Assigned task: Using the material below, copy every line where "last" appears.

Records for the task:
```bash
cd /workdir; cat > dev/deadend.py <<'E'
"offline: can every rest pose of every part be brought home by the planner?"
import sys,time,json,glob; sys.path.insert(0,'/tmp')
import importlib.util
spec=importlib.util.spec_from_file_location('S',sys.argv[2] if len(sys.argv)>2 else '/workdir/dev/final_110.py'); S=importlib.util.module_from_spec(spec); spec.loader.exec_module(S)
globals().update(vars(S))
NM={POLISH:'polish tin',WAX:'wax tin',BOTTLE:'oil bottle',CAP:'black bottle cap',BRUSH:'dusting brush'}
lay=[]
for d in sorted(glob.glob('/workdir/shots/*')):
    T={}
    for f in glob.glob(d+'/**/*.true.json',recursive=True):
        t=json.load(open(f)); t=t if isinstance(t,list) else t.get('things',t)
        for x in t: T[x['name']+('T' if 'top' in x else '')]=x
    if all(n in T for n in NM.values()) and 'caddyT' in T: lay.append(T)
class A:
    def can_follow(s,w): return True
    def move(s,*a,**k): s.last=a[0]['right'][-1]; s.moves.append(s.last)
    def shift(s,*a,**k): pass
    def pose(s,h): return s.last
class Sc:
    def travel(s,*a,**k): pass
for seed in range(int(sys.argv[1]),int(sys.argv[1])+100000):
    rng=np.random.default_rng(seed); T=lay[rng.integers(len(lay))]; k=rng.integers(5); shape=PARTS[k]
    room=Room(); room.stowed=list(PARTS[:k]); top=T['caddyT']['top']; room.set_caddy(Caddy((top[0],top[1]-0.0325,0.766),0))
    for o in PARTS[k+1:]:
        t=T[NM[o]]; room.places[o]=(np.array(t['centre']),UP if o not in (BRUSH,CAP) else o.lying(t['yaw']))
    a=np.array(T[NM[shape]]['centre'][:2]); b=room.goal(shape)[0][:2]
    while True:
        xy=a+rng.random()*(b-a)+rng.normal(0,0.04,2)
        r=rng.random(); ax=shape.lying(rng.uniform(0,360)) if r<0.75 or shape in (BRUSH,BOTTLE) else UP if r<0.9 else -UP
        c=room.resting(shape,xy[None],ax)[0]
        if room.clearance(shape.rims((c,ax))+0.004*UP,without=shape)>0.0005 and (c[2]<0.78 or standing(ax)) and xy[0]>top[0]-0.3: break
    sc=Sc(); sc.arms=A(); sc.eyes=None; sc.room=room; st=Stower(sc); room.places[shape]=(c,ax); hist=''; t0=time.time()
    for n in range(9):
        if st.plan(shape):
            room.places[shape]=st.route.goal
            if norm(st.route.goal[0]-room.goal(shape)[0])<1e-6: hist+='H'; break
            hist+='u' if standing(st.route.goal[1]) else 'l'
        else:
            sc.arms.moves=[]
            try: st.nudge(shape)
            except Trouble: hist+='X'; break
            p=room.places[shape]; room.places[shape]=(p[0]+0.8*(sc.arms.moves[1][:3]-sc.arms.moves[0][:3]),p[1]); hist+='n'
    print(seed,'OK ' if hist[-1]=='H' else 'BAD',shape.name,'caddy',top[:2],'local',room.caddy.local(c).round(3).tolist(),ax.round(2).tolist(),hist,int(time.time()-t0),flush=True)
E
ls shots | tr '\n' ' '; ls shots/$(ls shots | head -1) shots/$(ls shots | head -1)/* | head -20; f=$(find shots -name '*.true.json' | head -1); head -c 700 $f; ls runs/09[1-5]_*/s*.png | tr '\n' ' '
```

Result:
    def move(s,*a,**k): s.last=a[0]['right'][-1]; s.moves.append(s.last)
    def pose(s,h): return s.last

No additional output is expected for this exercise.